Blackburn, P. J., and Adams, J., concur. 
      
       OCGA § 16-10-24 (a).
     
      
       OCGA § 16-13-30 (a).
     
      
       OCGA § 42-4-13 (d) (1) (A).
     
      
       OCGA § 16-11-106 (b) (4).
     
      
      
        See Holmes v. State, 252 Ga. App. 286 (556 SE2d 189) (2001).
     
      
       See Hughes v. State, 269 Ga. 258, 259 (1) (497 SE2d 790) (1998); Vansant v. State, 264 Ga. 319, 320 (1) (443 SE2d 474) (1994); Holmes, 252 Ga. App. at 286.
     
      
       At the suppression hearing, Pause testified that he could not speak to whether or not pulp wooders had been working in the area anytime prior to February 25, 2008, that the area was one with a lot of acreage and a lot of woods, and that there was no reason to believe that Thomas was not there looking for pulp wooders.
     
      
       See Holmes, 252 Ga. App. at 287.
     
      
       Id.
     
      
       (Punctuation omitted.) State v. Bryant, 203 Ga. App. 69, 71 (416 SE2d 368) (1992).
     
      
      
        Holmes, 252 Ga. App. at 287. To establish the necessary reasonable suspicion, the totality of the circumstances must show that the officer had specific and articulable facts which, taken together with rational inferences from those facts, provided a particularized and objective basis for suspecting the particular person detained of criminal activity. See Esposito v. State, 293 Ga. App. 573, 576 (667 SE2d 425) (2008).
      A founded suspicion is all that is necessary, some basis from which the court can determine that the detention was not arbitrary or harassing. The “totality of the circumstances” test allows officers to draw on their own experience and specialized training to make inferences from and deductions about the cumulative information available to them that might elude an untrained person.
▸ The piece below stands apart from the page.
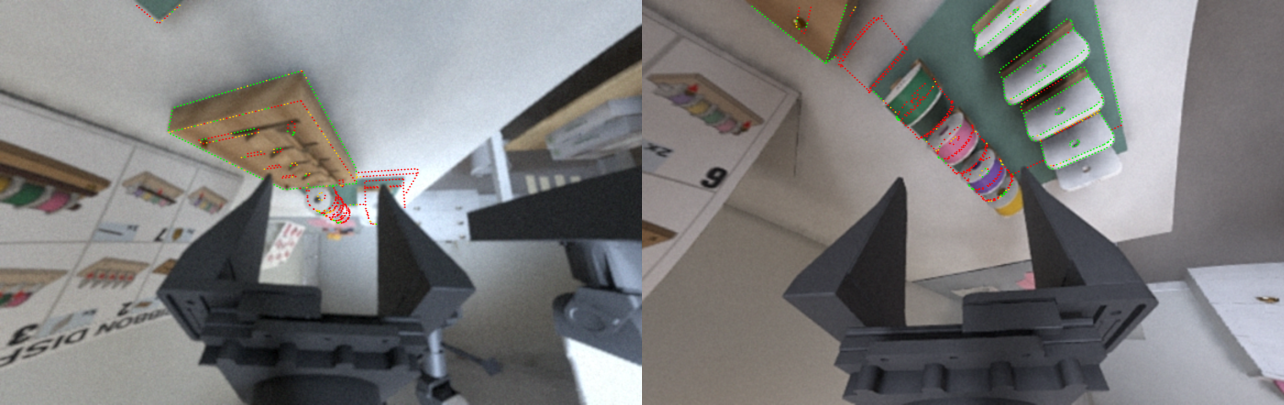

      (Punctuation and footnote omitted.) Id. -
     
      
      
        Holmes, 252 Ga. App. at 287.
     
      
       See id.
     
      
       See Hughes, 269 Ga. at 261 (1) (“[t]here is no objective manifestation that a person is, or is about to be, engaged in criminal activity merely because the person is a white man in a black neighborhood late at night, who picks up a black man at a location police consider a high-crime area, and who then drives slowly in a circular fashion through the neighborhood”); Holmes, 252 Ga. App. at 288 (approaching the passenger’s side of a car in a “high-crime area,” walking back toward an apartment complex, changing his mind, and walking back toward a car parked on the side of the road is insufficient to indicate defendant had or was about to engage in criminal activity).
     
      
       Pause testified that this type of driving is frequently observed with persons “who are looking to see what is outside a house that they could steal.”
     
      
       (Punctuation omitted.) Holmes, 252 Ga. App. at 289.
     
      
       Nervous behavior in the presence of police officers does not in and of itself provide a basis for the required reasonable suspicion. See id.
     
      
       See Ward v. State, 277 Ga. App. 790, 793 (627 SE2d 862) (2006) (meaningless inconsistencies in answers to police questions do not give rise to articulable suspicion). But see Akins v. State, 266 Ga. App. 214, 217 (2) (596 SE2d 719) (2004) (reasonable articulable suspicion of criminal activity supported officer’s request to exit vehicle when the occupants of the car acted very nervous and gave conflicting accounts about their travel itinerary).